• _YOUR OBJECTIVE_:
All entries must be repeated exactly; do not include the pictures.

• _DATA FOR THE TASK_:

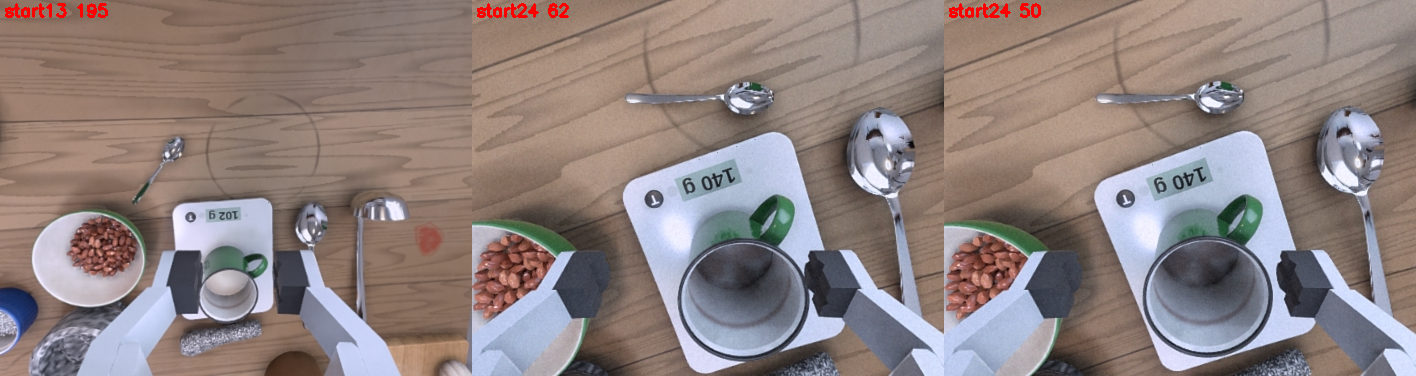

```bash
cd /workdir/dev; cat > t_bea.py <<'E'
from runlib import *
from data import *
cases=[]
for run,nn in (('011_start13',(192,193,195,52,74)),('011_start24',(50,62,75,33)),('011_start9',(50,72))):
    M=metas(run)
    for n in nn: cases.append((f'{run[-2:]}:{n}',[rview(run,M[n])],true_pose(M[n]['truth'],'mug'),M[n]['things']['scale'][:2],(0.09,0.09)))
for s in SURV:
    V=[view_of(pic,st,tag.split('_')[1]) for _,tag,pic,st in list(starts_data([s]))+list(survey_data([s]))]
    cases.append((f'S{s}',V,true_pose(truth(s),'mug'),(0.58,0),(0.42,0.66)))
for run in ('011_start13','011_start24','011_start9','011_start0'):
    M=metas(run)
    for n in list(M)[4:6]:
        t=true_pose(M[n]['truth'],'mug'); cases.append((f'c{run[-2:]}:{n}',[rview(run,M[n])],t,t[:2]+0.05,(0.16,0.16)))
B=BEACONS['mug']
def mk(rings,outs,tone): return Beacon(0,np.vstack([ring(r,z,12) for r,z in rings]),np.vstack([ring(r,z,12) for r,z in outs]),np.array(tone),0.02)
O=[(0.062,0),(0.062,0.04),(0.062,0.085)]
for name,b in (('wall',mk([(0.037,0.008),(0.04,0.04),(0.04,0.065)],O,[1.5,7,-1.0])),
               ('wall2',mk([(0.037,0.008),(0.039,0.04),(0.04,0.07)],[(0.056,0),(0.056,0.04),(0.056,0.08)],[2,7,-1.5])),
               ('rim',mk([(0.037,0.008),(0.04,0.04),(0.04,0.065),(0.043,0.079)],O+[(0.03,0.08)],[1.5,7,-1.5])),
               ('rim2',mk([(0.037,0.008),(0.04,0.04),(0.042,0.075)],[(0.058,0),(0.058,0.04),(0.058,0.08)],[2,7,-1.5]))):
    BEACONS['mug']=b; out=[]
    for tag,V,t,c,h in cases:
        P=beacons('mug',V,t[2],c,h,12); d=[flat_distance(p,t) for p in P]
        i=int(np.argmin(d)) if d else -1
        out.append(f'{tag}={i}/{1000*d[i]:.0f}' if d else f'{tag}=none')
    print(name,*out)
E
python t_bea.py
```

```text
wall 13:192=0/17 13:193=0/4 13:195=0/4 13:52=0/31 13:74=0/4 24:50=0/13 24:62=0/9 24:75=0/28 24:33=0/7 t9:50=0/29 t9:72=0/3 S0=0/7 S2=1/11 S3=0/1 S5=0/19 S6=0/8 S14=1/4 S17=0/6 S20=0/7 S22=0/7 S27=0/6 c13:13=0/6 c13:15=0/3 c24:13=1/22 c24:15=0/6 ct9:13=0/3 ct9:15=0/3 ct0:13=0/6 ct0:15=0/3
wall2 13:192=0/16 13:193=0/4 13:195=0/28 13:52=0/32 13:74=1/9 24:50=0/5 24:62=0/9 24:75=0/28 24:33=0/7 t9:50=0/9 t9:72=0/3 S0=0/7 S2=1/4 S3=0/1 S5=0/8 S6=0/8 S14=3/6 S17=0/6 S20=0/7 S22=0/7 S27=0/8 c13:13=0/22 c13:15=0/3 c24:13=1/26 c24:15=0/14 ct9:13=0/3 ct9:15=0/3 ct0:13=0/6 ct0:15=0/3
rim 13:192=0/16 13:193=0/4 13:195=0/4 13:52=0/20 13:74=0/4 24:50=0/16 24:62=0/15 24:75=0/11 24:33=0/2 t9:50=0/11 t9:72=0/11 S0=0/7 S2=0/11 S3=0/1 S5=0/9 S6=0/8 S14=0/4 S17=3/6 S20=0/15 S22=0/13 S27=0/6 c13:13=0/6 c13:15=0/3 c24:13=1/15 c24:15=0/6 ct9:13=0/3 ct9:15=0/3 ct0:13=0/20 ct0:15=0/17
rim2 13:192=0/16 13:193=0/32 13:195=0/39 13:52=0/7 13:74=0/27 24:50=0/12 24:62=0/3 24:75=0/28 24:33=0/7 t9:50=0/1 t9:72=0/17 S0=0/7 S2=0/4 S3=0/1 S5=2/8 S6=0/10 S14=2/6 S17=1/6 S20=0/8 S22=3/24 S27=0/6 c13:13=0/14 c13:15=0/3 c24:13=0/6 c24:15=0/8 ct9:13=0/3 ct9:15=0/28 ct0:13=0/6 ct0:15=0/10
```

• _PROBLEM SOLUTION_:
```bash
cd /workdir/dev; cat > t_bea.py <<'E'
from runlib import *
from data import *
cases=[]
for run,nn in (('011_start13',(192,193,195,52,74)),('011_start24',(50,62,75,33)),('011_start9',(50,72))):
    M=metas(run)
    for n in nn: cases.append((f'{run[-2:]}:{n}',[rview(run,M[n])],true_pose(M[n]['truth'],'mug'),M[n]['things']['scale'][:2],(0.09,0.09)))
for s in SURV:
    V=[view_of(pic,st,tag.split('_')[1]) for _,tag,pic,st in list(starts_data([s]))+list(survey_data([s]))]
    cases.append((f'S{s}',V,true_pose(truth(s),'mug'),(0.58,0),(0.42,0.66)))
for run in ('011_start13','011_start24','011_start9','011_start0'):
    M=metas(run)
    for n in list(M)[4:6]:
        t=true_pose(M[n]['truth'],'mug'); cases.append((f'c{run[-2:]}:{n}',[rview(run,M[n])],t,t[:2]+0.05,(0.16,0.16)))
B=BEACONS['mug']
def mk(rings,outs,tone): return Beacon(0,np.vstack([ring(r,z,12) for r,z in rings]),np.vstack([ring(r,z,12) for r,z in outs]),np.array(tone),0.02)
O=[(0.062,0),(0.062,0.04),(0.062,0.085)]
for name,b in (('wall',mk([(0.037,0.008),(0.04,0.04),(0.04,0.065)],O,[1.5,7,-1.0])),
               ('wall2',mk([(0.037,0.008),(0.039,0.04),(0.04,0.07)],[(0.056,0),(0.056,0.04),(0.056,0.08)],[2,7,-1.5])),
               ('rim',mk([(0.037,0.008),(0.04,0.04),(0.04,0.065),(0.043,0.079)],O+[(0.03,0.08)],[1.5,7,-1.5])),
               ('rim2',mk([(0.037,0.008),(0.04,0.04),(0.042,0.075)],[(0.058,0),(0.058,0.04),(0.058,0.08)],[2,7,-1.5]))):
    BEACONS['mug']=b; out=[]
    for tag,V,t,c,h in cases:
        P=beacons('mug',V,t[2],c,h,12); d=[flat_distance(p,t) for p in P]
        i=int(np.argmin(d)) if d else -1
        out.append(f'{tag}={i}/{1000*d[i]:.0f}' if d else f'{tag}=none')
    print(name,*out)
E
python t_bea.py
```

```text
wall 13:192=0/17 13:193=0/4 13:195=0/4 13:52=0/31 13:74=0/4 24:50=0/13 24:62=0/9 24:75=0/28 24:33=0/7 t9:50=0/29 t9:72=0/3 S0=0/7 S2=1/11 S3=0/1 S5=0/19 S6=0/8 S14=1/4 S17=0/6 S20=0/7 S22=0/7 S27=0/6 c13:13=0/6 c13:15=0/3 c24:13=1/22 c24:15=0/6 ct9:13=0/3 ct9:15=0/3 ct0:13=0/6 ct0:15=0/3
wall2 13:192=0/16 13:193=0/4 13:195=0/28 13:52=0/32 13:74=1/9 24:50=0/5 24:62=0/9 24:75=0/28 24:33=0/7 t9:50=0/9 t9:72=0/3 S0=0/7 S2=1/4 S3=0/1 S5=0/8 S6=0/8 S14=3/6 S17=0/6 S20=0/7 S22=0/7 S27=0/8 c13:13=0/22 c13:15=0/3 c24:13=1/26 c24:15=0/14 ct9:13=0/3 ct9:15=0/3 ct0:13=0/6 ct0:15=0/3
rim 13:192=0/16 13:193=0/4 13:195=0/4 13:52=0/20 13:74=0/4 24:50=0/16 24:62=0/15 24:75=0/11 24:33=0/2 t9:50=0/11 t9:72=0/11 S0=0/7 S2=0/11 S3=0/1 S5=0/9 S6=0/8 S14=0/4 S17=3/6 S20=0/15 S22=0/13 S27=0/6 c13:13=0/6 c13:15=0/3 c24:13=1/15 c24:15=0/6 ct9:13=0/3 ct9:15=0/3 ct0:13=0/20 ct0:15=0/17
rim2 13:192=0/16 13:193=0/32 13:195=0/39 13:52=0/7 13:74=0/27 24:50=0/12 24:62=0/3 24:75=0/28 24:33=0/7 t9:50=0/1 t9:72=0/17 S0=0/7 S2=0/4 S3=0/1 S5=2/8 S6=0/10 S14=2/6 S17=1/6 S20=0/8 S22=3/24 S27=0/6 c13:13=0/14 c13:15=0/3 c24:13=0/6 c24:15=0/8 ct9:13=0/3 ct9:15=0/28 ct0:13=0/6 ct0:15=0/10
```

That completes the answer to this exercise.